Exactly: Without approximation; precisely.
I've been a traveling man the last ten days - visiting family which is always good for a few laughs if by "laughs" you mean "I'm going to kill some of these people if I stay a day longer." I was busy as hell so I didn't make the time to write much. Or meditate. Or go to many meetings. Guess what? I'm close to a full blown psychosis at this point, thanks for asking.
Starting from the end then . . .
I spent last night at an airport hotel in The Old City in preparation for a very early flight. This hotel is about 18 miles from where my family lives, a distance about 18 miles further than anyone was willing to drive to drop me off several hours before the crack of dawn. Fair enough. I wouldn't enjoy getting up well before the crack of dawn to drive someone to the airport, either. And at the end of 10 days I was thrilled with the idea of sitting by myself in a quiet hotel room not listening to anyone else say anything else. This introvert was tired of being around people, no offence intended. I watched the clock tick for about 4 hours, making a real party of it with my tap water and Subway vegetable sandwich.
The alarm tinkles at 3:45 AM. I stumble down to the hotel shuttle bus which deposits me directly at my terminal where I can conveniently view a board telling me my flight is delayed by two hours. Let's forget the fact that I was less than thrilled about getting up two hours earlier than I HAD to for a flight that required me to get up about two hours earlier than I WANTED to had that flight not be delayed. The real bugaboo was that the delay caused me to miss my connecting flight which caused me to miss my shuttle ride which made me very, very glad that I didn't try to smuggle my dad's antique shotguns onto the plane. Luckily for me the next connecting flight was sold out so that I was looking at the prospect of getting home around never. I bowed my head at the reservation counter. I showed the agent the top of my pork pie hat. I said not a word. Maybe she thought I was praying. I was most definitely not praying. The words I said are not going to be found in any prayers books that I'm familiar with.
"Just go to the Help Desk in Denver and they'll print your boarding pass for whatever fucking flight they want," she said, or something like that. I took off my belt and my shoes and put my little bottles of liquid in a clear plastic bag and displayed my computer for the security folks. I flew to Denver. I got off the plane and peed and washed my face, all leisurely-like. I stood in line at the Help Desk and watched a few people cut in front of me without being able to hork up any righteous indignation. I could hear the Help Person saying something about the third connecting flight also being full. I wondered if the line jumpers were going to snag the last remaining seats on the eighth connecting flight.
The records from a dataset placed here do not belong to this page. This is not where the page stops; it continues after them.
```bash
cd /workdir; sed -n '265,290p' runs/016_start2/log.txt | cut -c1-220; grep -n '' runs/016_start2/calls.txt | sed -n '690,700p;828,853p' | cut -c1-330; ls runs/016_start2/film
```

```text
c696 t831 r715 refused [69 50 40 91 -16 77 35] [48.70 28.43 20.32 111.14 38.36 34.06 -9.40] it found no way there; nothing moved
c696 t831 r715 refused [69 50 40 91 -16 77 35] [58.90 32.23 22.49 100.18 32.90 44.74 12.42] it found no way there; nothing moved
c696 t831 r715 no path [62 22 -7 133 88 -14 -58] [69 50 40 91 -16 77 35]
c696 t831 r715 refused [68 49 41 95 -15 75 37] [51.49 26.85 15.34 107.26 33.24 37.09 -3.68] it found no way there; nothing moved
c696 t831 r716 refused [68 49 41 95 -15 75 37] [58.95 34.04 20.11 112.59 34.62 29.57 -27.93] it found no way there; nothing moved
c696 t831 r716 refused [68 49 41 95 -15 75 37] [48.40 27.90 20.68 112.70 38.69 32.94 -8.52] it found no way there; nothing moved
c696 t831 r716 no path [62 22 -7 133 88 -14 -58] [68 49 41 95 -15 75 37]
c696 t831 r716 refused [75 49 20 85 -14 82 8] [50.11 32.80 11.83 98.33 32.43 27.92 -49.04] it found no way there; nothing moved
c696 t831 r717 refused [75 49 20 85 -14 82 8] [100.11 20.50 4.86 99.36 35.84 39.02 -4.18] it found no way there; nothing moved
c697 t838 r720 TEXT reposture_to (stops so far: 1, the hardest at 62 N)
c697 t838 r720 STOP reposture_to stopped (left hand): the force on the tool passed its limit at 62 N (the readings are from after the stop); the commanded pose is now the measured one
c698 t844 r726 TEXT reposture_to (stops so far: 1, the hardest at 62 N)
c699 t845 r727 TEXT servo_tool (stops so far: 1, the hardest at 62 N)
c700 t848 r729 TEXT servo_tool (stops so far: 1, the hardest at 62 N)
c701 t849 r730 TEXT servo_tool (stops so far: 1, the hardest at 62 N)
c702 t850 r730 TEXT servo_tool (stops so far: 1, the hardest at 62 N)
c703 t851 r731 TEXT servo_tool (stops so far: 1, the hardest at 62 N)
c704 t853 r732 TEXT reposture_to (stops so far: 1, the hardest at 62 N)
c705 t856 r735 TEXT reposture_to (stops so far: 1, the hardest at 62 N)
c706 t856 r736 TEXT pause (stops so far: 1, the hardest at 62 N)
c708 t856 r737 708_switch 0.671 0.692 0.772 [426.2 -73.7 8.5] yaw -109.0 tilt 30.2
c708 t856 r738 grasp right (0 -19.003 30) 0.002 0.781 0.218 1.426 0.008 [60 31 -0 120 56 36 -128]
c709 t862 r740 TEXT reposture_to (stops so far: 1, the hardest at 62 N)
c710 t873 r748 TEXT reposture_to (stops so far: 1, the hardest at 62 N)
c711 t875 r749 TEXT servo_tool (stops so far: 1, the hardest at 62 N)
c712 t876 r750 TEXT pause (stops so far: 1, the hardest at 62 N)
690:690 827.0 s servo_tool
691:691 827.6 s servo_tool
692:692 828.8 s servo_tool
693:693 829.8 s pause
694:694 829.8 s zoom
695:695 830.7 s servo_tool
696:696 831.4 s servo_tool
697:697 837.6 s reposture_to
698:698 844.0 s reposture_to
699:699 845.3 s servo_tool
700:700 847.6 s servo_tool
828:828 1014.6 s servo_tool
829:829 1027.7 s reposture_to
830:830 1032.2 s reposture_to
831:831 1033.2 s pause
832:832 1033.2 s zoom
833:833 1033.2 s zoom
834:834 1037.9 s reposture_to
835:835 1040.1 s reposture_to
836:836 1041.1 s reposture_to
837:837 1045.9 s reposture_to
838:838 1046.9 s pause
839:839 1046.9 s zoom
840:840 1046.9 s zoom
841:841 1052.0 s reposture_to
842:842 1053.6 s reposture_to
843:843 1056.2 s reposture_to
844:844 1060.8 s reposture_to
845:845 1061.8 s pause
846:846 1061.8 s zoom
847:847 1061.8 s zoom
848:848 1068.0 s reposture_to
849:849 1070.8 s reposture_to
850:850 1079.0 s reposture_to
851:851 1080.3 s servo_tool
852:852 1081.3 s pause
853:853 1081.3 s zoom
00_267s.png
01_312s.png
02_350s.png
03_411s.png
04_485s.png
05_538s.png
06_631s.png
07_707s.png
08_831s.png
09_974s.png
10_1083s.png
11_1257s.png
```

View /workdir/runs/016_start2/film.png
"God, could you handle this for me?" I asked. Notice I didn't ask for anything specific. I get screwed when I get specific. The god I pray to doesn't do requests - he twist them around all goofy-like. This god isn't a big candy machine. I don't pull a lever and get what I want simply because I ask all nice-like.
The Help Desk person asked me if I had been re-booked back in The Old City, seeming confused when I replied in the negative.
"Why not?" she said. "There are seats on the next flight."
My day was improving.
"You're my favorite girlfriend today," I said. "Just don't tell my wife," who wouldn't have cared, frankly.
"OK," she smiled. "If you don't tell my husband."
Because the plane was full I actually got seated in an exit aisle, with the big, comfy legroom so enjoyable to tall, skinny hipster dufuses like me. A few rows behind me I spotted the line jumpers, jammed into their puny coach seats. Obviously the airline filled all of the standard cost seats before placing the last stragglers in the premium seats. Ha ha ha. Take that, line jumpers.
It gets better. Once I arrived in Vacation City I got off the plane and peed and washed my face and made my way down to the Ground Transportation area. The shuttle service I use leaves at specific times and my original flight had me waiting about two hours for a ride home. Because my flight, as you may recall, was delayed two hours I walked right outside as the van was pulling up.
"You're my favorite girlfriend today," I said to the driver. It was all I could come up with. In my experience women enjoy being flattered by men who pose absolutely no risk.
So . . . I get home at exactly the same time as I had planned. Exactly.
Someday I'll learn something about staying out of everything.